The succession question is broader than naming a successor. It is about what must remain stable when leadership changes and what should finally be allowed to change. SF Holding and SF Express needs a clear account of decision rights, incentives and the role of family or founder capital. Wang Wei can shape that architecture while authority is strong. Waiting until transition is unavoidable would turn a strategic choice into a market event, with employees and partners forced to interpret every signal.

Unlike peers that often outsource deliveries to franchisees, S.F. relies on its own employees as well as fleets of aircraft and vehicles to achieve same- or next-day delivery. Wang took the firm public through a reverse merger on the Shenzhen Stock Exchange in 2017. It then listed in Hong Kong in 2024 through a secondary offering. Its delivery unit Hive Box's 2024 application for a Hong Kong IPO has lapsed amid heavy losses.

A harder test than expansion

The pressure comes from the same force that created the fortune: scale. A larger system has more purchasing power and political relevance, but it also has more points of failure and more stakeholders able to demand an answer. The next phase will be judged less by expansion announcements than by returns, governance and the ability to absorb a bad year without abandoning the long view.

Investors should resist turning Wang Wei into a symbol. Symbols are easy to admire or attack; businesses require comparison. The relevant questions for SF Holding and SF Express are concrete. Is return on new capital holding up? Is growth creating cash or consuming it? Are adjacent businesses strengthening the core or borrowing its reputation? The answers will matter more than a single market move because they show whether leadership is converting influence into an operating advantage competitors cannot purchase quickly.

Operational discipline becomes most valuable when conditions are favorable, because that is when weak commitments are easiest to hide. Wang Wei can use the current position of SF Holding and SF Express to simplify reporting lines, retire marginal projects and strengthen the parts of the network customers cannot see. None of that will produce the loudest announcement. It will, however, determine how quickly the organization can respond when supply, regulation or demand moves in a direction the annual plan did not anticipate.
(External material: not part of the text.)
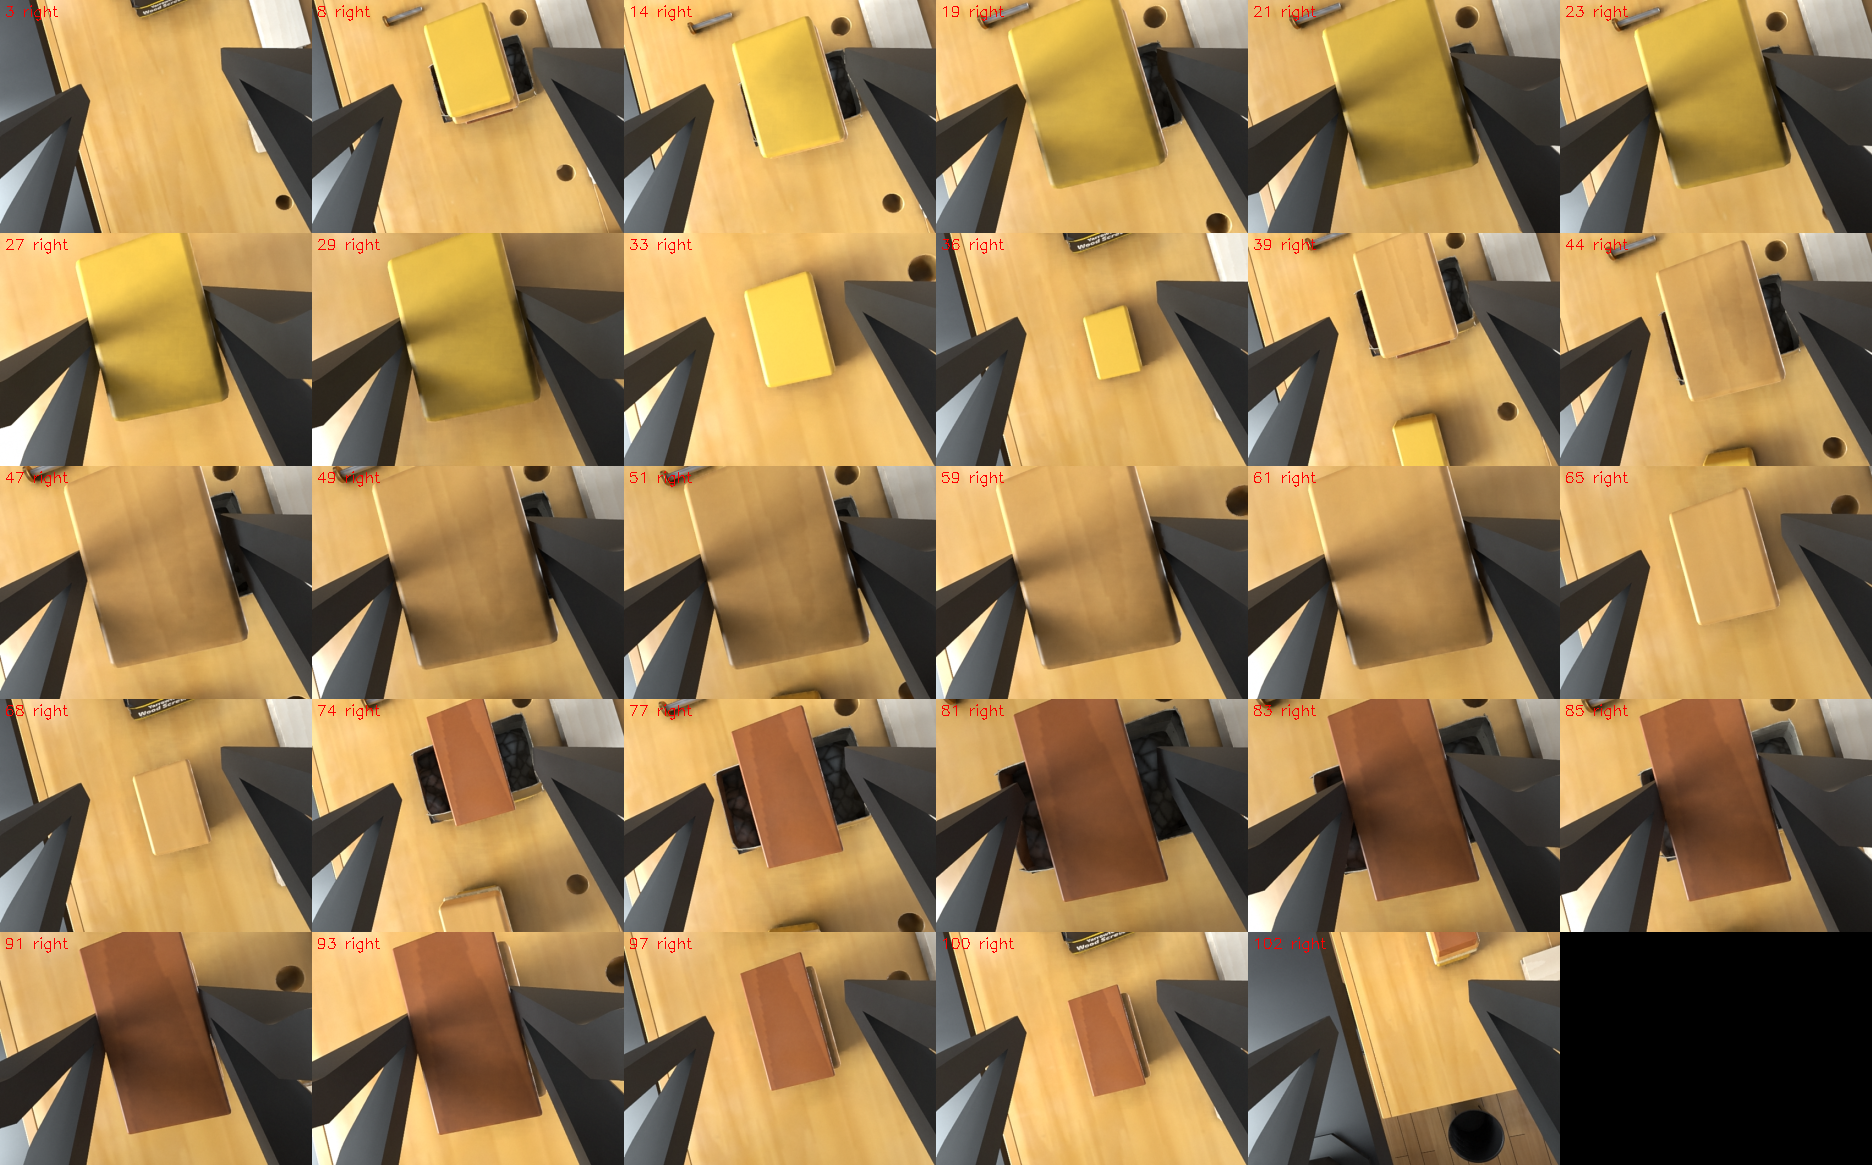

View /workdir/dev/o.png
The geography of influence

East Asia adds a particular strategic pressure. Dense supply chains and demanding domestic customers can accelerate learning, while trade controls and political friction can narrow the room to maneuver. Wang Wei has to build relationships that survive policy cycles and localize enough capability to remain trusted without fragmenting SF Holding and SF Express into inefficient national versions. The region rewards speed, but the global opportunity belongs to companies that can translate speed into standards others choose to adopt. From China, Wang Wei also has to decide how much of the operating model should travel and how much must remain shaped by the home market.

That is the next act for Wang Wei. The fortune may continue to be measured through the market value attached to SF Holding and SF Express, but leadership will be measured through the quality of the institution left behind: whether it can absorb challenge, allocate capital without nostalgia and stay useful as its industry changes. The point of Wang Wei Refused to Franchise Away Control of the Last Mile is not that the outcome is settled. It is that the strategic question is now visible, and the answer will be written by operating decisions rather than mythology.

Banner photograph: Forbes profile image.